Ведь искусство, как он знал, требует полной отдачи, которая есть, увы, отдача себя в неволю нашему эго. Находя в себе чуть ли не детский эгоизм, он утешался мыслью, что не является в своей профессии исключением, но что они все также носят изъян неполноценной человечности.
Если я родился таким, что тщетно бы искал очищения и освобождения, – сказал он, – то пусть, по крайней мере, мое дело искупит мою слабость и поможет прославлению в людях великолепия души.
Почему стыдно?
Поэзия – дело стыдливое, ибо начинается чересчур близко к занятиям, которые именуются интимными.
Поэзию невозможно отделить от осознания собственного тела. Она парит над ним, нематериальная, но одновременно привязанная к нему, и является причиной стыда, потому как изображает принадлежность к отдельной сфере, духу.
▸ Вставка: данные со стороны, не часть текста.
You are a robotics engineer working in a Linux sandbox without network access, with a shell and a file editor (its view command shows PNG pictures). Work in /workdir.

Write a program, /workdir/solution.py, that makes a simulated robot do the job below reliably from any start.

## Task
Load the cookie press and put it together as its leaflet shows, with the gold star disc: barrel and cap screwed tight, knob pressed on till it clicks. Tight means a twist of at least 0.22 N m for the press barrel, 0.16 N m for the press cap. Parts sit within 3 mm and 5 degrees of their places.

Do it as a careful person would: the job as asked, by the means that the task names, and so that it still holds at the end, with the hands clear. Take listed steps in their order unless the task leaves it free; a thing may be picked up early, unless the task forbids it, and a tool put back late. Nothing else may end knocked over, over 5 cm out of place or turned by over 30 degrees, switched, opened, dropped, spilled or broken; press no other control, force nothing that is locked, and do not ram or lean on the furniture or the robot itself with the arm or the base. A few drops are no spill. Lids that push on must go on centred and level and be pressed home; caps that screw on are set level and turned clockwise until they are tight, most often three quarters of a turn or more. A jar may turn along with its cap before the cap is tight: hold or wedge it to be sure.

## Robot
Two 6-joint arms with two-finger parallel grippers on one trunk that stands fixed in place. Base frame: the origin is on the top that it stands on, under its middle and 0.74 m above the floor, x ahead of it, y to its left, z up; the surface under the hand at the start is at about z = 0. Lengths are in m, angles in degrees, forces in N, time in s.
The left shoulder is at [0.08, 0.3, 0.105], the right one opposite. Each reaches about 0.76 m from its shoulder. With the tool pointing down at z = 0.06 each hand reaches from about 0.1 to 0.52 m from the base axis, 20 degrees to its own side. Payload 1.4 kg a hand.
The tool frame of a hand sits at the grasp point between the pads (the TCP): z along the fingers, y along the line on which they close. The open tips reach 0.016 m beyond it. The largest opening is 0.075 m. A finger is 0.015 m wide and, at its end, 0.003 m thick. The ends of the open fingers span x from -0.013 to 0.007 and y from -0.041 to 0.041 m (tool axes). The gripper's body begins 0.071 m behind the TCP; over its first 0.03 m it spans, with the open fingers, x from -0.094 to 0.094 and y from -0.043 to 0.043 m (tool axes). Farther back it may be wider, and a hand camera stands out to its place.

Я стыдился того, что я поэт, как если бы, раздетый, демонстрировал публично телесные дефекты. Я завидовал людям, которые стихов не пишут и которых потому причислял к нормальным, в чем, впрочем, ошибался, так как этого названия заслуживают немногие.
Чувствовать изнутри
В акте писания происходит особое превращение непосредственных данных, условно говоря, сознания как ощущения себя изнутри, в представление других таких же индивидов, так же себя изнутри чувствующих, благодаря чему я могу писать и о них, не только о себе.
Воспевать богов и героев
Разница между такой поэзией, в которой «я» рассказывает о себе, и той, которая воспевает богов и героев, невелика, потому как в обоих случаях предметом описания являются мифологизированные чудища. А однако же…
Изъян
Поэзия и всякое искусство являются изъяном и напоминают людскому обществу о том, что мы нездоровы, хотя бы нам и трудно было в этом признаться.
Детскость
Поэт что дитя среди взрослых. Он знает о своей детскости и должен без устали изображать участие в действиях и привычках взрослых.
Изъян: осознание в себе ребенка. То есть существа наивноэмоционального, которому постоянно угрожает хохот со стороны людей зрелых.
Неприязнь
Неприязнь к разглагольствованиям о форме поэзии и к эстетическим теориям, или ко всему, что замыкает нас в одной роли, возникала у меня от стыда, то есть я не хотел спокойно принять приговора, обрекающего меня быть поэтом.
Я завидовал Юлиану Пшибосю: и как это у него выходит, что сумел освоиться в шкуре поэта? Значит ли это, что он не находит в себе изъяна, темного клубка, робости беззащитных, или же он решил, что ничему такому не просочиться наружу?
Александрийскость
В ранней молодости я отчего-то проникся убеждением, что «александрийскость» означает ослабление творческого импульса и множение комментариев к великим произведениям прошлого. Сегодня я не знаю, правда ли это, но я дожил до эпохи, когда слово не соотносится с вещью, например деревом, а только с текстом о дереве, который пошел от текста о дереве, и так далее. «Александрийскость» означало «упадничество». Потом надолго следовало эти игры забыть, но как быть с эпохой, которая ничего уже забыть не сможет?
Музеи, фотографии, репродукции, архивы кинопленок. И посреди этого изобилия единичные люди, не отдающие себе отчета, что кругом них носится всеобщая память и что она обступает, атакует их маленькое сознание.
Не тот
Я и они. Насколько можно к ним приблизиться? Поэт знает, что принимаем ими за кого-то другого, нежели он есть, и что так будет после его смерти, и не исправит этого никакой знак из потустороннего мира.
Не мужское
Писание стихов считается недостойным мужчины. Занятия музыкой и живописью не столь предосудительны. Как если бы поэзия принимала на себя ненависть, что сопровождает всякое искусство, которому потихоньку прощается изнеженность.
В племени, предающемся занятиям серьезным, то есть войне и добыванию пищи, поэт обеспечивал себе положение колдуна, шамана, обладателя заклинаний, которые оберегают, лечат или наносят вред.
Пол поэзии
Поэзия – женского пола. Разве Муза не женщина? Поэзия раскрывается и ждет осуществителя, духа, даймона.